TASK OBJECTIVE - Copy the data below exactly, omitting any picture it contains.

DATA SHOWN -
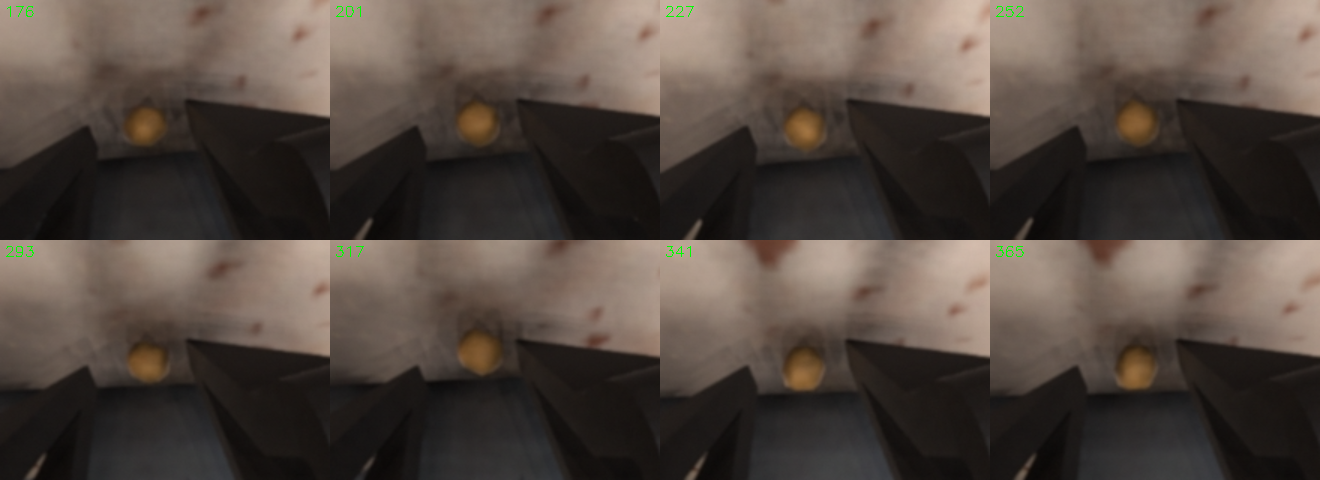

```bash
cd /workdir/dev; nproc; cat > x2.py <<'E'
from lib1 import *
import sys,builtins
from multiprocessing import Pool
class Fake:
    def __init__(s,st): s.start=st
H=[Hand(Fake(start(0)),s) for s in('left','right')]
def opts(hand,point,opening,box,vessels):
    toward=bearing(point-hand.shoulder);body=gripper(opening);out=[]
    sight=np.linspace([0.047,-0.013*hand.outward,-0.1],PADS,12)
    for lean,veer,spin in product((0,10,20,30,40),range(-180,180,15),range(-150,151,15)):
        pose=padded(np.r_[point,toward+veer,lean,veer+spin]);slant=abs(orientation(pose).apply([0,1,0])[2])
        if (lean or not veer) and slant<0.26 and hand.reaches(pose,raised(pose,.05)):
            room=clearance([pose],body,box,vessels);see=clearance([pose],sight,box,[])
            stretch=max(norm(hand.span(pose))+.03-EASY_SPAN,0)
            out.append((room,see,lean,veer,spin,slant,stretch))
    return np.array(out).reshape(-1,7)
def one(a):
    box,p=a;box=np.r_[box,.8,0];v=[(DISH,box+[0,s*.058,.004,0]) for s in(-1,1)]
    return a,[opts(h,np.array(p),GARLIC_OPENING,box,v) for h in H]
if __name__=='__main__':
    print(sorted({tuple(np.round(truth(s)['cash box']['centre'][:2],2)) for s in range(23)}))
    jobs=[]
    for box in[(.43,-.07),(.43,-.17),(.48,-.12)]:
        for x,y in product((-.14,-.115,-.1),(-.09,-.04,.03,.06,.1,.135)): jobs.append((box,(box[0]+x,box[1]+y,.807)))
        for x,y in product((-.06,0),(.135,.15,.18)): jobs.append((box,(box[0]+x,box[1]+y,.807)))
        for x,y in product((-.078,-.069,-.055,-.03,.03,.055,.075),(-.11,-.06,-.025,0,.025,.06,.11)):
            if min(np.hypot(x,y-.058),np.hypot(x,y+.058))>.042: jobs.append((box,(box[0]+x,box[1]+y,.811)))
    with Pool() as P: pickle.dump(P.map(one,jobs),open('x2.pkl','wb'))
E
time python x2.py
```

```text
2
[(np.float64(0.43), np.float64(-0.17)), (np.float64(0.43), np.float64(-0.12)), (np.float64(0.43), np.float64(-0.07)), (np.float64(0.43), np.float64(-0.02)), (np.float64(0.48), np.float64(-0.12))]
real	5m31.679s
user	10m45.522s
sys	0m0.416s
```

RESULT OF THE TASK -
```bash
cd /workdir/dev; nproc; cat > x2.py <<'E'
from lib1 import *
import sys,builtins
from multiprocessing import Pool
class Fake:
    def __init__(s,st): s.start=st
H=[Hand(Fake(start(0)),s) for s in('left','right')]
def opts(hand,point,opening,box,vessels):
    toward=bearing(point-hand.shoulder);body=gripper(opening);out=[]
    sight=np.linspace([0.047,-0.013*hand.outward,-0.1],PADS,12)
    for lean,veer,spin in product((0,10,20,30,40),range(-180,180,15),range(-150,151,15)):
        pose=padded(np.r_[point,toward+veer,lean,veer+spin]);slant=abs(orientation(pose).apply([0,1,0])[2])
        if (lean or not veer) and slant<0.26 and hand.reaches(pose,raised(pose,.05)):
            room=clearance([pose],body,box,vessels);see=clearance([pose],sight,box,[])
            stretch=max(norm(hand.span(pose))+.03-EASY_SPAN,0)
            out.append((room,see,lean,veer,spin,slant,stretch))
    return np.array(out).reshape(-1,7)
def one(a):
    box,p=a;box=np.r_[box,.8,0];v=[(DISH,box+[0,s*.058,.004,0]) for s in(-1,1)]
    return a,[opts(h,np.array(p),GARLIC_OPENING,box,v) for h in H]
if __name__=='__main__':
    print(sorted({tuple(np.round(truth(s)['cash box']['centre'][:2],2)) for s in range(23)}))
    jobs=[]
    for box in[(.43,-.07),(.43,-.17),(.48,-.12)]:
        for x,y in product((-.14,-.115,-.1),(-.09,-.04,.03,.06,.1,.135)): jobs.append((box,(box[0]+x,box[1]+y,.807)))
        for x,y in product((-.06,0),(.135,.15,.18)): jobs.append((box,(box[0]+x,box[1]+y,.807)))
        for x,y in product((-.078,-.069,-.055,-.03,.03,.055,.075),(-.11,-.06,-.025,0,.025,.06,.11)):
            if min(np.hypot(x,y-.058),np.hypot(x,y+.058))>.042: jobs.append((box,(box[0]+x,box[1]+y,.811)))
    with Pool() as P: pickle.dump(P.map(one,jobs),open('x2.pkl','wb'))
E
time python x2.py
```

```text
2
[(np.float64(0.43), np.float64(-0.17)), (np.float64(0.43), np.float64(-0.12)), (np.float64(0.43), np.float64(-0.07)), (np.float64(0.43), np.float64(-0.02)), (np.float64(0.48), np.float64(-0.12))]
real	5m31.679s
user	10m45.522s
sys	0m0.416s
```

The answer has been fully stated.